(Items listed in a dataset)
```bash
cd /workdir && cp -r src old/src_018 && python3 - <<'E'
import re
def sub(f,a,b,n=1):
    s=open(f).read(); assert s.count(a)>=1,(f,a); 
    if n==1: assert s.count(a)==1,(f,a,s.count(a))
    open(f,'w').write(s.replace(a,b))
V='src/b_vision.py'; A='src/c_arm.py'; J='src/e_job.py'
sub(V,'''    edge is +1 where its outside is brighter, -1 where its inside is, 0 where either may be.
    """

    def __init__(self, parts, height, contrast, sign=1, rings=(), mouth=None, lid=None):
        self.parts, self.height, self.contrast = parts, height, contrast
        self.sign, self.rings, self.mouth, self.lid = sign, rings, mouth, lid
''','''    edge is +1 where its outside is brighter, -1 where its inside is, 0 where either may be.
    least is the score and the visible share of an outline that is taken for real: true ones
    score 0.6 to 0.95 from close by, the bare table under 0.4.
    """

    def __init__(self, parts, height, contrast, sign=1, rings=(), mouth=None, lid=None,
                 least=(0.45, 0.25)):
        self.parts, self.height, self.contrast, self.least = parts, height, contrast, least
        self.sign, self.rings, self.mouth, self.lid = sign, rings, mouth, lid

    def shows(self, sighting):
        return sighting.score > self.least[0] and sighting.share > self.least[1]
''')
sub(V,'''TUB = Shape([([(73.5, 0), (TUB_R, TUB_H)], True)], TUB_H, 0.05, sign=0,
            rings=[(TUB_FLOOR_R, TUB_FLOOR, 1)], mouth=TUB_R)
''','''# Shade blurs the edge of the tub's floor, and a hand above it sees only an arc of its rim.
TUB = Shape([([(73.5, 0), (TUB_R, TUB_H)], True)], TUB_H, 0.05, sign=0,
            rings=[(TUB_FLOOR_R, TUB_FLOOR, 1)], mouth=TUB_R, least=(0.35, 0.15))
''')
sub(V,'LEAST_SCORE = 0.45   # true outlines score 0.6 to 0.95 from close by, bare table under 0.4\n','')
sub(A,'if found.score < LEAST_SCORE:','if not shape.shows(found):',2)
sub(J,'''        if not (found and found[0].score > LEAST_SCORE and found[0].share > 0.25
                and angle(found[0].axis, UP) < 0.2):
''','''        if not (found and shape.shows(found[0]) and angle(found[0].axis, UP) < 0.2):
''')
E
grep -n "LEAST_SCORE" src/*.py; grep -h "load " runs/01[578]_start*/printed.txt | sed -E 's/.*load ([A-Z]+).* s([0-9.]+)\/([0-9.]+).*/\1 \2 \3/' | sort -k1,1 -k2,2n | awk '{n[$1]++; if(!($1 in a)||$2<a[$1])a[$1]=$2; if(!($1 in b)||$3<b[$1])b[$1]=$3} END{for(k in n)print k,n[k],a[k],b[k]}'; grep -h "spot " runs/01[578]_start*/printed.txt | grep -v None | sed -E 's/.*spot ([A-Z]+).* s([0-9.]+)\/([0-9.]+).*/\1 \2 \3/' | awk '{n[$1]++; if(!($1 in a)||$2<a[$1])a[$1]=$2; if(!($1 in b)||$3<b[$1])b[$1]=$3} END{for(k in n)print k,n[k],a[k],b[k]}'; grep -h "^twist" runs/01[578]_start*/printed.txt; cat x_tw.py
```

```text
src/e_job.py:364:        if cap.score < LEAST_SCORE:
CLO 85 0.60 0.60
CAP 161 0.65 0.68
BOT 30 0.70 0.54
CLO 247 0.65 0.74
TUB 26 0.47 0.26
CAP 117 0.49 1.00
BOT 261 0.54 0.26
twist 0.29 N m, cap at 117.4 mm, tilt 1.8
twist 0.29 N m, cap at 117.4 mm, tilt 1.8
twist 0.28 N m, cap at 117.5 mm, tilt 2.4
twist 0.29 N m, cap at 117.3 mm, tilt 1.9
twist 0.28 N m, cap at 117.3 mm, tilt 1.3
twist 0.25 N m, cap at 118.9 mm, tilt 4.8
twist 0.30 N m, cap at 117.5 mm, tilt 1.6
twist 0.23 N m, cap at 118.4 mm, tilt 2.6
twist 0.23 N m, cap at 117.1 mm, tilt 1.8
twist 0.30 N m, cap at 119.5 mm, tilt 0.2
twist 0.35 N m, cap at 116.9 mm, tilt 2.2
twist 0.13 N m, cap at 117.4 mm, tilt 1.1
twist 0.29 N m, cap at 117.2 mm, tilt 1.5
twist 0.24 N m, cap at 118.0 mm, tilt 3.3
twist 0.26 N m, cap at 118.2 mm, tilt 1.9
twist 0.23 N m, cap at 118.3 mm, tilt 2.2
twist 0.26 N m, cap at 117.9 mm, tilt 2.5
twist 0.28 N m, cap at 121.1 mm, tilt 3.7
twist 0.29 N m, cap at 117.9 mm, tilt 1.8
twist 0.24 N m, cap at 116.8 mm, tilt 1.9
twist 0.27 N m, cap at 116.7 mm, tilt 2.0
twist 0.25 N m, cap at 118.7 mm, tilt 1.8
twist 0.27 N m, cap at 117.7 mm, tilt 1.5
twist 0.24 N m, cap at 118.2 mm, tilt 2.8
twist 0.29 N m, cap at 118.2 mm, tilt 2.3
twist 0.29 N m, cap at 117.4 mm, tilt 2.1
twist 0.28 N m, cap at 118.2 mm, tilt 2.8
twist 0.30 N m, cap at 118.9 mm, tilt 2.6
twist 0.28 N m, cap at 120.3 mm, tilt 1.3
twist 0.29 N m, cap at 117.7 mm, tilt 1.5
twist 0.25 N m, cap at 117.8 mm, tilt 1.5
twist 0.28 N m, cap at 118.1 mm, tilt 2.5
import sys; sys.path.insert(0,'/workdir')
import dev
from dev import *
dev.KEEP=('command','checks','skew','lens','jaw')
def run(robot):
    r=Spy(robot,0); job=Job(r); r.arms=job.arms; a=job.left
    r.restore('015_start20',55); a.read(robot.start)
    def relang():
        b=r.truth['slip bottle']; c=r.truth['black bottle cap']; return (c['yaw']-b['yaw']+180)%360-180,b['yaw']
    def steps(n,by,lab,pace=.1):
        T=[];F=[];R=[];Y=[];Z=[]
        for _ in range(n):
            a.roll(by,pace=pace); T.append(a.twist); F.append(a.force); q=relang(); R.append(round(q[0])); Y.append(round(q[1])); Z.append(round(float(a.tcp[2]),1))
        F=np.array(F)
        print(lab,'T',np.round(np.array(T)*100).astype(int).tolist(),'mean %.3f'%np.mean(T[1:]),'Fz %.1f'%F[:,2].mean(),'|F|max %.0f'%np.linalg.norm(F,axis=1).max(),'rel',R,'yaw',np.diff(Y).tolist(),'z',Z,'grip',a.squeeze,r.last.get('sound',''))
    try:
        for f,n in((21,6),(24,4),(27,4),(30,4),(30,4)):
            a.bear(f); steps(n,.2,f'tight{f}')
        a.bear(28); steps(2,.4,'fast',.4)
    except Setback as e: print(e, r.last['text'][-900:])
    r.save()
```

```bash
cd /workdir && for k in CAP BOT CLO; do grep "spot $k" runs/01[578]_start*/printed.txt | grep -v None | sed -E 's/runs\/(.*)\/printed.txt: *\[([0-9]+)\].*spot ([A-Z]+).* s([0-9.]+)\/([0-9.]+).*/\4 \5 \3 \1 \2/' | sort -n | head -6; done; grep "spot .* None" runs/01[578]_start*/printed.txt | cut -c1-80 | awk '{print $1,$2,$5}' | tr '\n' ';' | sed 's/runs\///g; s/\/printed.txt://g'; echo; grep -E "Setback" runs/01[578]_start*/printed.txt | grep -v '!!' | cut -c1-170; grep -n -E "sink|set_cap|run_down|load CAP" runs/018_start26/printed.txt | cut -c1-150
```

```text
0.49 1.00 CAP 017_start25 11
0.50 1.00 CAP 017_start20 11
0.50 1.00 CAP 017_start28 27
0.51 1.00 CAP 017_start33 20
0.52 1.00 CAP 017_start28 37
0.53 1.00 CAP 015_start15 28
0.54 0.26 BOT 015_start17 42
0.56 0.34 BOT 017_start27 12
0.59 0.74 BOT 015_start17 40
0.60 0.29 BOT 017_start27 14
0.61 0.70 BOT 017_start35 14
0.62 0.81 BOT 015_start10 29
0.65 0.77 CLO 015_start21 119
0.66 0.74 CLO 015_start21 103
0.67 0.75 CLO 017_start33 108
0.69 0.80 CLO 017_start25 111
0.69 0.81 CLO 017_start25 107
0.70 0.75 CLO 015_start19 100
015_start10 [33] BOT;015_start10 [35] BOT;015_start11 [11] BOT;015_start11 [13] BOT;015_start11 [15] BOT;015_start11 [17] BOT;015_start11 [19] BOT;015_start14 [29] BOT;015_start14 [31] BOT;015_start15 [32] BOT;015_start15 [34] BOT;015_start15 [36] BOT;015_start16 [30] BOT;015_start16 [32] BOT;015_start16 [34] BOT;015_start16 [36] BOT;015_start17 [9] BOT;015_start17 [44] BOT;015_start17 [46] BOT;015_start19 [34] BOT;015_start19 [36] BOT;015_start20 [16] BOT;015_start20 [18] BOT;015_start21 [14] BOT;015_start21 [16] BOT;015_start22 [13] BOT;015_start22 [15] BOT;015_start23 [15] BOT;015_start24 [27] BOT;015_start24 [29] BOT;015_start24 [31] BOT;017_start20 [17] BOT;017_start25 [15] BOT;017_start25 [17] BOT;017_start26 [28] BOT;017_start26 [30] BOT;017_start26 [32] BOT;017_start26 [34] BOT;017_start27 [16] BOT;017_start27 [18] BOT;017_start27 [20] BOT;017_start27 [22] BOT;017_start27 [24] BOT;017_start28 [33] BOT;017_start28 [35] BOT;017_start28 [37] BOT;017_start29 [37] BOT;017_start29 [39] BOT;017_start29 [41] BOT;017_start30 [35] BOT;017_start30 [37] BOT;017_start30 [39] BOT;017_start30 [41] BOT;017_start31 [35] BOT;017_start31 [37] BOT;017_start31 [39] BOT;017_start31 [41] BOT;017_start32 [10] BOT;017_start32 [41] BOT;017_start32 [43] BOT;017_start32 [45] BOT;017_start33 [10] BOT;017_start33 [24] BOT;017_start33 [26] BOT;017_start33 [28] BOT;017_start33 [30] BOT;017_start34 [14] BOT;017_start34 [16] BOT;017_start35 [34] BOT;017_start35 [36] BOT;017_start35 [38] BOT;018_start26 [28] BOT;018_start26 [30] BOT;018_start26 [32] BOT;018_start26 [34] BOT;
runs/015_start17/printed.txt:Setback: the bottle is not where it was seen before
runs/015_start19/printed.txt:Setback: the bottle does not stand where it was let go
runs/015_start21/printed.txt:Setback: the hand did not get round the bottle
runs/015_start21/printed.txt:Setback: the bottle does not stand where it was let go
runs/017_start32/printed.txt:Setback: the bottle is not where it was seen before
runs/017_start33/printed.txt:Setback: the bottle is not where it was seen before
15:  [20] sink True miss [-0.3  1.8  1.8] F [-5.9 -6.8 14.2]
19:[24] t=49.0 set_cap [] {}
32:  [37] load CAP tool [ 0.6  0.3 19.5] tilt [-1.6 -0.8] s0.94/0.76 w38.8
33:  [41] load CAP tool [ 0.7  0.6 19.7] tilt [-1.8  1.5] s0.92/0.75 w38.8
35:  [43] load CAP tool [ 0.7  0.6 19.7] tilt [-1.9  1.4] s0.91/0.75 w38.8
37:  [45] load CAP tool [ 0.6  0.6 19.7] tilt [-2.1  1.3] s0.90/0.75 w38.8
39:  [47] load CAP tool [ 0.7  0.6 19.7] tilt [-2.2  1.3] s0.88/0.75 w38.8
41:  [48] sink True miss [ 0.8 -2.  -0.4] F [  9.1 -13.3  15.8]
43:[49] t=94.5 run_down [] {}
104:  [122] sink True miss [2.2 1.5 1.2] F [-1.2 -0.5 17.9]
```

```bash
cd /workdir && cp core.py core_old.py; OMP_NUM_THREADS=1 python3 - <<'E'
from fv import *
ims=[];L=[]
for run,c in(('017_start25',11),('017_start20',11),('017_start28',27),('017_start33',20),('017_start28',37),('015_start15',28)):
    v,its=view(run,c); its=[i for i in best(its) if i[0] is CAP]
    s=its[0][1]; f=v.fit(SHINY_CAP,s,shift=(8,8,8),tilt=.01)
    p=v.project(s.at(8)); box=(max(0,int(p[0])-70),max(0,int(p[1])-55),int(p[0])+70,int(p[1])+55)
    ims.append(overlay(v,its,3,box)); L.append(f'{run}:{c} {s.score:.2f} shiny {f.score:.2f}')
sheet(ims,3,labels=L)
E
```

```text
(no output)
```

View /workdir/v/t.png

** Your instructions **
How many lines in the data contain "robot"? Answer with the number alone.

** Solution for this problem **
3